15,22 Misericordia come “impietosirsi” [4]

Pietà e pietismo
Tra i tanti aspetti della misericordia, ve ne è uno che consiste nel provare pietà o impietosirsi nei confronti di quanti hanno bisogno di amore. La pietas - la pietà - è un concetto presente nel mondo greco-romano, dove però indicava un atto di sottomissione ai superiori: anzitutto la devozione dovuta agli dei, poi il rispetto dei figli verso i genitori, soprattutto anziani. Oggi, invece, dobbiamo stare attenti a non identificare la pietà con quel pietismo, piuttosto diffuso, che è solo un’emozione superficiale e offende la dignità dell’altro. Allo stesso modo, la pietà non va confusa neppure con la compassione che proviamo per gli animali che vivono con noi; accade, infatti, che a volte si provi questo sentimento verso gli animali, e si rimanga indifferenti davanti alle sofferenze dei fratelli. Quante volte vediamo gente tanto attaccata ai gatti, ai cani, e poi lasciano senza aiutare il vicino, la vicina che ha bisogno… Così non va.

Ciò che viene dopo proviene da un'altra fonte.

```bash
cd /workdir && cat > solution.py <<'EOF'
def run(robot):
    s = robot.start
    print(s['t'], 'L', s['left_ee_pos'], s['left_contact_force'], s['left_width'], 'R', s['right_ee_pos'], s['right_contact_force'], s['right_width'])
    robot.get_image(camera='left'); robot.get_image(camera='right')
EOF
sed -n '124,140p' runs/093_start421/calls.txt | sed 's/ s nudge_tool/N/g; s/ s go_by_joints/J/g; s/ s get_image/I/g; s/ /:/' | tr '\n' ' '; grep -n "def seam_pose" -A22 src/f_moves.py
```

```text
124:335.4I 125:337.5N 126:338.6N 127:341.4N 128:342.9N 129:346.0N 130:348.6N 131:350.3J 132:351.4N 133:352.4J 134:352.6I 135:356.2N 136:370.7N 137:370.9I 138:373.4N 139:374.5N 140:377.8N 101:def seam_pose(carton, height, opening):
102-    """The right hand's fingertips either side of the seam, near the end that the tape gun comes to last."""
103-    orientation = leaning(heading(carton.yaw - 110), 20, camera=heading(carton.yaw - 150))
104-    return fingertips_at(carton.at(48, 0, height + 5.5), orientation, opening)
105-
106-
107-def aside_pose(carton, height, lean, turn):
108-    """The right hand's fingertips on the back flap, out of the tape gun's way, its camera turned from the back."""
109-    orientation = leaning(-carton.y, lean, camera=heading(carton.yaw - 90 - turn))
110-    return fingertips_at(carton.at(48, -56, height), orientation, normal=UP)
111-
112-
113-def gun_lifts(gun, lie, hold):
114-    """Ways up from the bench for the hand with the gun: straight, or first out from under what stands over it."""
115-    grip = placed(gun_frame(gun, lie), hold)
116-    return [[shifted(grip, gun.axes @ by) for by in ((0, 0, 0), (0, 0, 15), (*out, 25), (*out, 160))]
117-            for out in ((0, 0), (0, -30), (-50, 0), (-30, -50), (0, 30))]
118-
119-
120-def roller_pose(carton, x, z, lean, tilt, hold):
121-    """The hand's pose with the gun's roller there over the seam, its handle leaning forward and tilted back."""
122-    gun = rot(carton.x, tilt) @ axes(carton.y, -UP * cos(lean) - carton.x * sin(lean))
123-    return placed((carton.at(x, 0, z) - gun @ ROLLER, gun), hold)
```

Pietà, manifestazione della misericordia
La pietà di cui vogliamo parlare è una manifestazione della misericordia di Dio. È uno dei sette doni dello Spirito Santo che il Signore offre ai suoi discepoli per renderli “docili ad obbedire alle ispirazioni divine” (Catechismo della Chiesa Cattolica, 1830). Tante volte nei Vangeli è riportato il grido spontaneo che persone malate, indemoniate, povere o afflitte rivolgevano a Gesù: “Abbi pietà” (cf. Mc 10,47-48; Mt 15,22; 17,15). A tutti Gesù rispondeva con lo sguardo della misericordia e il conforto della sua presenza. In tali invocazioni di aiuto o richieste di pietà, ognuno esprimeva anche la sua fede in Gesù, chiamandolo “Maestro”, “Figlio di Davide” e “Signore”. Intuivano che in Lui c’era qualcosa di straordinario, che li poteva aiutare ad uscire dalla condizione di tristezza in cui si trovavano. Percepivano in Lui l’amore di Dio stesso. E anche se la folla si accalcava, Gesù si accorgeva di quelle invocazioni di pietà e si impietosiva, soprattutto quando vedeva persone sofferenti e ferite nella loro dignità, come nel caso dell’emorroissa (cf. Mc 5,32). Egli le chiamava ad avere fiducia in Lui e nella sua Parola (cf. Gv 6,48-55). Per Gesù provare pietà equivale a condividere la tristezza di chi incontra, ma nello stesso tempo a operare in prima persona per trasformarla in gioia.

Coltivare la pietà
Anche noi siamo chiamati a coltivare in noi atteggiamenti di pietà davanti a tante situazioni della vita, scuotendoci di dosso l’indifferenza che impedisce di riconoscere le esigenze dei fratelli che ci circondano e liberandoci dalla schiavitù del benessere materiale (cf. 1Tm 6,3-8).
Guardiamo l’esempio della Vergine Maria, che si prende cura di ciascuno dei suoi figli ed è per noi credenti l’icona della pietà. Dante Alighieri lo esprime nella preghiera alla Madonna posta al culmine del Paradiso: “In te misericordia, in te pietate, […] in te s’aduna quantunque in creatura è di bontate” (XXXIII, 19-21).

NOTE

 

[1] La preghiera, in J. M. BERGOGLIO - PAPA FRANCESCO, Solo l’amore ci può salvare, LEV, Città del Vaticano 2013, 131-140.
[2] Veracità e conversione. I nostri peccati, in: J. M. BERGOGLIO – FRANCESCO, Il desiderio allarga il cuore. Esercizi spirituali con il Papa, EMI, Bologna 2014, 45-50.
[3] L’incontro con Gesù, in J. M. BERGOGLIO PAPA FRANCESCO, Aprite la mente al vostro cuore, BUR Milano, 2014, 18-20.
[4] Udienza giubilare, 14 maggio 2016.

 

FONTE

J.M. BERGOGLIO – PAPA FRANCESCO, Matteo. Il vangelo del compimento. Lettura spirituale e pastorale, a cura di Gianfranco Venturi, Libreria Editrice Vaticana, Città del Vaticano 2016.